Кроме того, она, по слухам, отличалась еще многими неоценимыми достоинствами.

Как только ее узнали, между порядочными женщинами началось шушуканье; слова «девка», «срамота» были произнесены столь внятным шепотом, что Пышка подняла голову. Она окинула своих спутников таким вызывающим и дерзким взглядом, что тотчас же наступила полнейшая тишина и все потупились, исключая Луазо, который игриво посматривал на нее.

Скоро, однако, разговор между тремя дамами возобновился; присутствие такого сорта девицы неожиданно сблизило, почти подружило их. Добродетельные супруги почувствовали необходимость объединиться перед лицом этой бесстыжей продажной твари, — ведь любовь законная всегда относится свысока к своей свободной сестре.

Трое мужчин, которых в присутствии Корнюде тоже сближал инстинкт консерваторов, говорили о деньгах, и в тоне их чувствовалось презрение к беднякам. Граф Юбер рассказывал об уроне, причиненном ему пруссаками, о больших убытках, связанных с покражей скота и гибелью урожая, но в словах его сквозила уверенность вельможи и миллионера, которого такой ущерб мог стеснить самое большее на год. Г-н Карре-Ламадон, весьма сведущий в положении хлопчатобумажной промышленности, заблаговременно озаботился перевести в Англию шестьсот тысяч франков — запасной капиталец, прибереженный им на всякий случай.
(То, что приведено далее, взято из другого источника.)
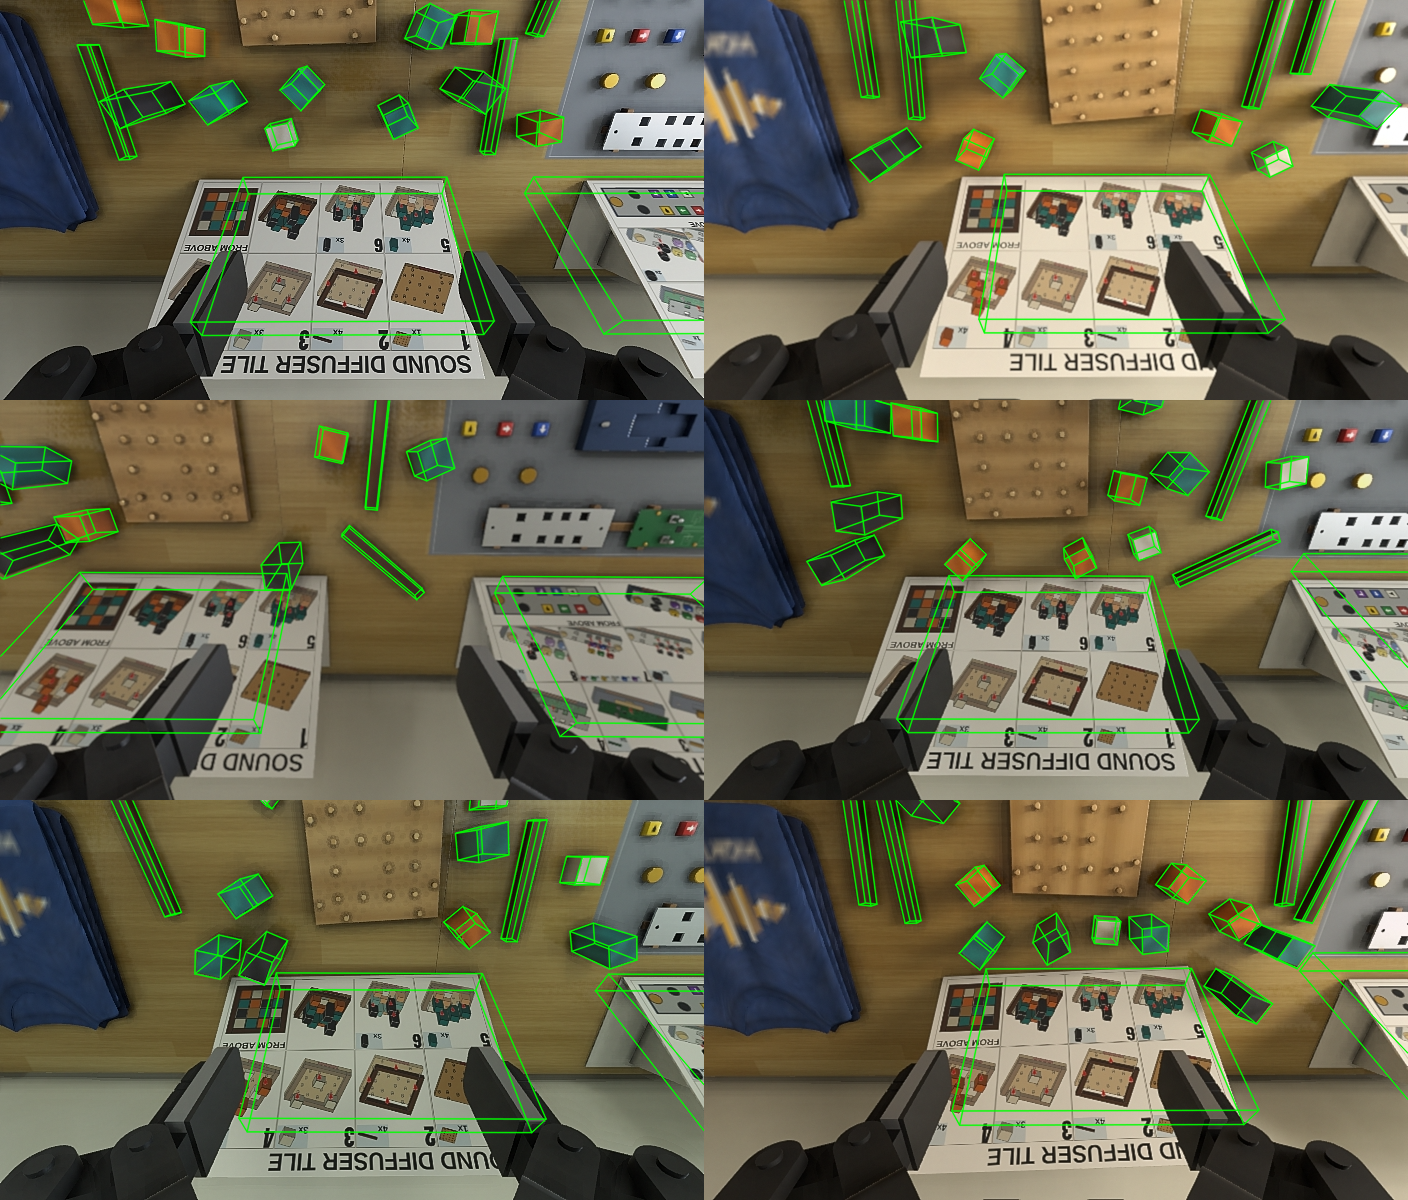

Что касается Луазо, то он ухитрился продать французскому интендантству весь запас дешевых вин, хранившихся в его подвалах, так что государство было должно ему огромную сумму, которую он и надеялся получить в Гавре.

И они, все трое, обменивались беглыми дружелюбными взглядами. Несмотря на разницу в общественном положении, они чувствовали себя собратьями по богатству, членами великой франкмасонской ложи, объединяющей всех собственников, всех тех, у кого в карманах звенит золото.

Дилижанс двигался так медленно, что к десяти часам утра не проехали и четырех лье. Три раза мужчинам пришлось на подъемах вылезать и идти в гору пешком. Пассажиры начали волноваться, так как завтракать предполагалось в Тоте, а теперь уже не было надежды добраться туда раньше ночи. Каждый выглядывал в окно, надеясь увидеть какой-нибудь придорожный трактирчик, как вдруг карета застряла в сугробе, и потребовалось целых два часа, чтобы вызволить ее оттуда.